Find the approximate market value of a long position : Find the approximate market value of a long position in an FRA at a fixed rate of 5 percent in which the contract expires in 20 days

Reviews

Write a Review

Finance Basics Questions & Answers

  What are some of the more common challenges encountered

What are some of the more common challenges or problems encountered by the firm in this regard, and what are the possible solutions? Explain your answers. Provide references.

  Calculate the average collection period for each year

The Robinson Company from Problem 2 had net sales of $1,200,000 in 2010 and $1,300,000 in 2011.

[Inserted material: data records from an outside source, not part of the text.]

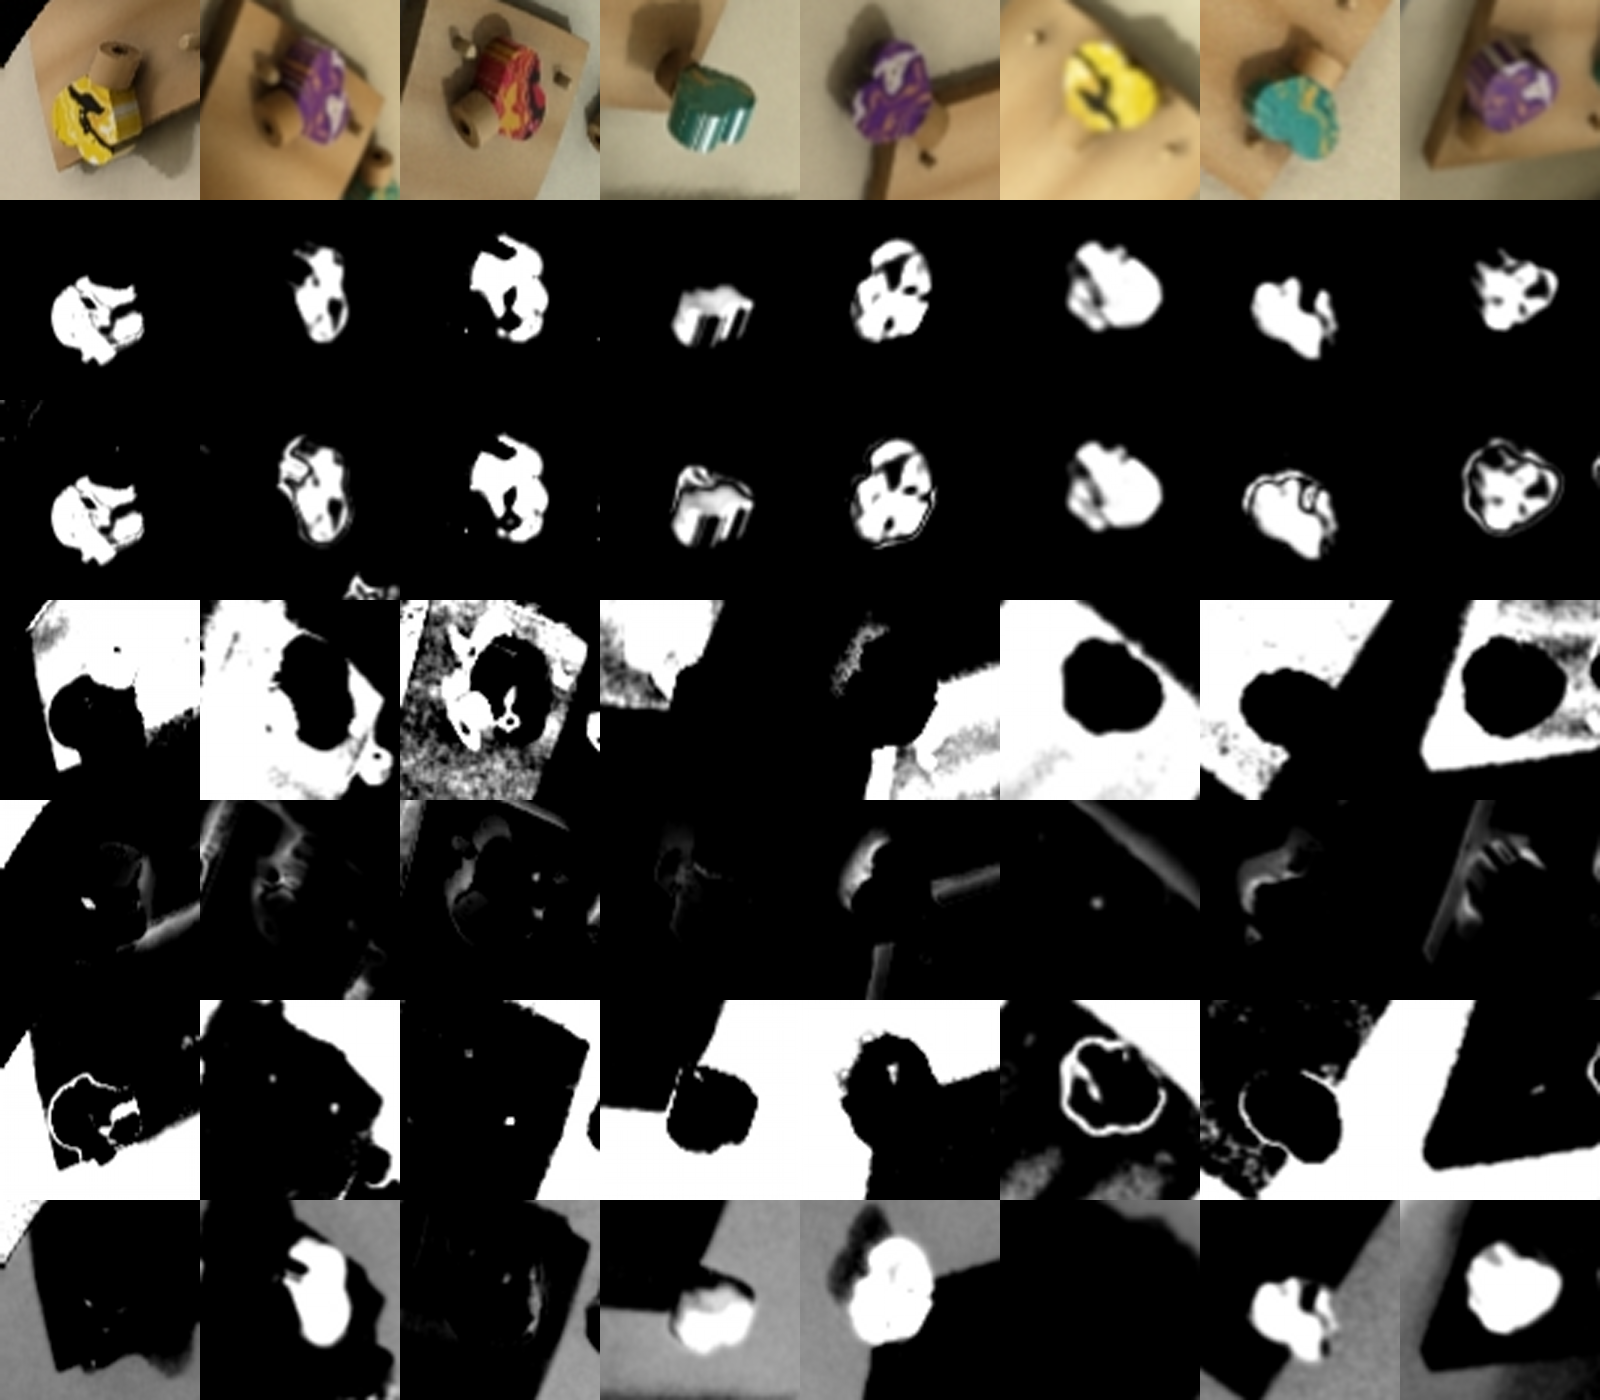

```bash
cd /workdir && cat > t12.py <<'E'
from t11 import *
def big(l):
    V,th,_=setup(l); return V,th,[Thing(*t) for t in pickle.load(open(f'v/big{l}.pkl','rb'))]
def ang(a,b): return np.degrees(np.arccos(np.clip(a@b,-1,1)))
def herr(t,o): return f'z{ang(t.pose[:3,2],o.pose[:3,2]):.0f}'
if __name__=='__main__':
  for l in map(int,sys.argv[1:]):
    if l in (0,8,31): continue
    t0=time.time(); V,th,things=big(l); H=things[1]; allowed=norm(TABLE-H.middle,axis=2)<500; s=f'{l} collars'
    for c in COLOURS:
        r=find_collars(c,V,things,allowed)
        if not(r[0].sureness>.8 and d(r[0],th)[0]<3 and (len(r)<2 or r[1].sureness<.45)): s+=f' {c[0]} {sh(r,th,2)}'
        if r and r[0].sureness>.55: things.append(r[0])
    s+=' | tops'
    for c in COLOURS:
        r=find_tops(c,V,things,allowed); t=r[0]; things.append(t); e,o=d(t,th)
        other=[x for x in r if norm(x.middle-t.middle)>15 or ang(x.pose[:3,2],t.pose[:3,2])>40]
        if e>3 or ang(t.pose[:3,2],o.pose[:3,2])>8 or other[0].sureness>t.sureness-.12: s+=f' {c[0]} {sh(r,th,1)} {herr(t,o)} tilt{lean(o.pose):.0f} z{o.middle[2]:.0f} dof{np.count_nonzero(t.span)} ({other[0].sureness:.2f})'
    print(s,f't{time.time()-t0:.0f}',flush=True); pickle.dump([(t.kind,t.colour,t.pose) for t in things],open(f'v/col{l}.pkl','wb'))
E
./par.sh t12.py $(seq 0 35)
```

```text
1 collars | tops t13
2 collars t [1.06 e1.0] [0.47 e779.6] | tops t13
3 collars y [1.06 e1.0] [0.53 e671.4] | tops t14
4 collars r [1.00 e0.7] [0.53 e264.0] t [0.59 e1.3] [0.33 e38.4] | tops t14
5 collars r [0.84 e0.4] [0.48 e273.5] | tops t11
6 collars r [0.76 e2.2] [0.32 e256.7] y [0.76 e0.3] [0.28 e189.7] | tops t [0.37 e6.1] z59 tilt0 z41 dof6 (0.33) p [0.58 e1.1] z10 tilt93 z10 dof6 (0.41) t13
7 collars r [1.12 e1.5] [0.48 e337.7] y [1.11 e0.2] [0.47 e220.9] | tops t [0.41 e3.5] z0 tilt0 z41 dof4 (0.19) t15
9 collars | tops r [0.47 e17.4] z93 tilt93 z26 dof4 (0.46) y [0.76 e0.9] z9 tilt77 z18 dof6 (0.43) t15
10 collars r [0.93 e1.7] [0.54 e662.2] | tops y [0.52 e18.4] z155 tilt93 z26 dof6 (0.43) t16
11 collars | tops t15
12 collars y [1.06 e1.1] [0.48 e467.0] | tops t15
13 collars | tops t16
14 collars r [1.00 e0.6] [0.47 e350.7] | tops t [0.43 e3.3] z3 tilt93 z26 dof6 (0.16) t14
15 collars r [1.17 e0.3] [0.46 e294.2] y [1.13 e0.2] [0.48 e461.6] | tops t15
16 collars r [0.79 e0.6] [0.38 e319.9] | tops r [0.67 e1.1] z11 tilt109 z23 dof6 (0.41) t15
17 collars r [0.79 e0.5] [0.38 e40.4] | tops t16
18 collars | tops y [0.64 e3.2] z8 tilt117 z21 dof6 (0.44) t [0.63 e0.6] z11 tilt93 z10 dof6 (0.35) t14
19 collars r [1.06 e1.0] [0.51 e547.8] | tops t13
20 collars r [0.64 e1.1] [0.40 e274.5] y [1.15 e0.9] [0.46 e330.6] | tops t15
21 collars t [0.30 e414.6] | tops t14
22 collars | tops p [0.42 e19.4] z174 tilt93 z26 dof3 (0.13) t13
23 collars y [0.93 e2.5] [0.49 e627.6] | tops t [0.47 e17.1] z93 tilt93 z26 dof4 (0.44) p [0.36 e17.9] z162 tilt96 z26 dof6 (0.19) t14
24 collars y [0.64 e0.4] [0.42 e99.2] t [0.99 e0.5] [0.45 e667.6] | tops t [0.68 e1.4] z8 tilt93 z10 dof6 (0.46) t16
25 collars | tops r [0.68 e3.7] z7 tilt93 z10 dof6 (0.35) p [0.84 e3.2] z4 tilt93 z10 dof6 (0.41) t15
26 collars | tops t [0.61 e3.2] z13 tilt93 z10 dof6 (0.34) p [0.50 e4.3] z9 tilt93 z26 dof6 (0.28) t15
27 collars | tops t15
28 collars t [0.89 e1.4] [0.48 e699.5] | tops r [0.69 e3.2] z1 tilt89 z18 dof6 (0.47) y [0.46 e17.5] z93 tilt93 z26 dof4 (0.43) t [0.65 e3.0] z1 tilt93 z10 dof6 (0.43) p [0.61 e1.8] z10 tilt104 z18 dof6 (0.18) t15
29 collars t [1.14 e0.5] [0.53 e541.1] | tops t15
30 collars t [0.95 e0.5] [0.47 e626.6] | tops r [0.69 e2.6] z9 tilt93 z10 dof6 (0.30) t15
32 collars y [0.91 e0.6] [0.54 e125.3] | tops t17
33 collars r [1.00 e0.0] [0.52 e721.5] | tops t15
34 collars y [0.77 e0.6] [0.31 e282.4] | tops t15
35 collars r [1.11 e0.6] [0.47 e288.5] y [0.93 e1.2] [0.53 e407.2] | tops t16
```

  Evaluate potential projects

What weighted average cost of capital should you use to evaluate potential projects? Express your answer in percentage

  Highlight assumptions made

Highlight any assumptions made. Should the Irish firm make this investment? Make a case to support your decision.

  Create a histogram for the annual percentage return data

Using excel, create a histogram for the annual percentage return data. Using excel, calculate the variance, standard deviation, and geometric average return.

  In this problem we have assumed that the level of expected

payne products sales last year were an anemic 1.6 million but with an improved product mix it expects sales growth to

  What is the expected return and volatility of investment

Suppose you have INR 1,00,000 in cash, and you decide to borrow another INR 50,000 at 8% p,a, to invest in stock market. You invest the entire 1,50,000 in a por

  What is business ethics in banking sector

What is business ethics in banking sector, and why it is important for all stakeholders and the public?

  What is a eurodollar if a french citizen deposits 10000 in

what is a eurodollar? if a french citizen deposits 10000 in chase bank in new york have eurodollars been created? what

  Calculate the variance and standard deviation

It is not necessary to calculate the variance and standard deviation, as it is obvious that there is less risk with insurance.

  Design strategies to improve products

With whom should you consult about design strategies to improve products/services and why would you consult with these individuals or groups?

  Doug heffernan is considering purchasing a bond

If the YTM on this bond is 7.50 percent, how much should Doug pay for this bond if she purchases the bond today?

Free Assignment Quote

Assured A++ Grade

Get guaranteed satisfaction & time on delivery in every assignment order you paid with us! We ensure premium quality solution document along with free turntin report!